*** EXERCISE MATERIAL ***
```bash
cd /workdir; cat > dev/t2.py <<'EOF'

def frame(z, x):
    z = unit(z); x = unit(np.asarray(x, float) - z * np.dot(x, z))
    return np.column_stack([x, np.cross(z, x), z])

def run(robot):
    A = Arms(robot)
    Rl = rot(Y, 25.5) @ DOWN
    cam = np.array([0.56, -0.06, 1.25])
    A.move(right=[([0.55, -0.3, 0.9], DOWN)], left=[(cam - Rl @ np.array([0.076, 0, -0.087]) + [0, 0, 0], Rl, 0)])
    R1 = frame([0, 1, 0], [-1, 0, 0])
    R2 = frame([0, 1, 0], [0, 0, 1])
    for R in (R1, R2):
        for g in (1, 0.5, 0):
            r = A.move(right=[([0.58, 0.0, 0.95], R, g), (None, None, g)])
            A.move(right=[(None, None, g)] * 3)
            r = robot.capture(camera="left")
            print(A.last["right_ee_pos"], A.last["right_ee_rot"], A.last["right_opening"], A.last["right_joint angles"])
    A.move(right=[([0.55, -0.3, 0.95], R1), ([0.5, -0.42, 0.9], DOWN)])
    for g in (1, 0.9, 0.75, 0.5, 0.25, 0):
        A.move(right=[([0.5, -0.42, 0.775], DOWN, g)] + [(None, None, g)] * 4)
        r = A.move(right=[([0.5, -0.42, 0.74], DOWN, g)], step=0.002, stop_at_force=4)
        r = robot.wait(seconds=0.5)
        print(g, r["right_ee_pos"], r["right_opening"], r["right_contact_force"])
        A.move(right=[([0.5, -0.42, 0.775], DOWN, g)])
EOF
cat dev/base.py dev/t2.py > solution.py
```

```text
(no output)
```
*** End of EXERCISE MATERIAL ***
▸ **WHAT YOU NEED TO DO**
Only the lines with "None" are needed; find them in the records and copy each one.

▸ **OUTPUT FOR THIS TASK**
            r = A.move(right=[([0.58, 0.0, 0.95], R, g), (None, None, g)])
            A.move(right=[(None, None, g)] * 3)
        A.move(right=[([0.5, -0.42, 0.775], DOWN, g)] + [(None, None, g)] * 4)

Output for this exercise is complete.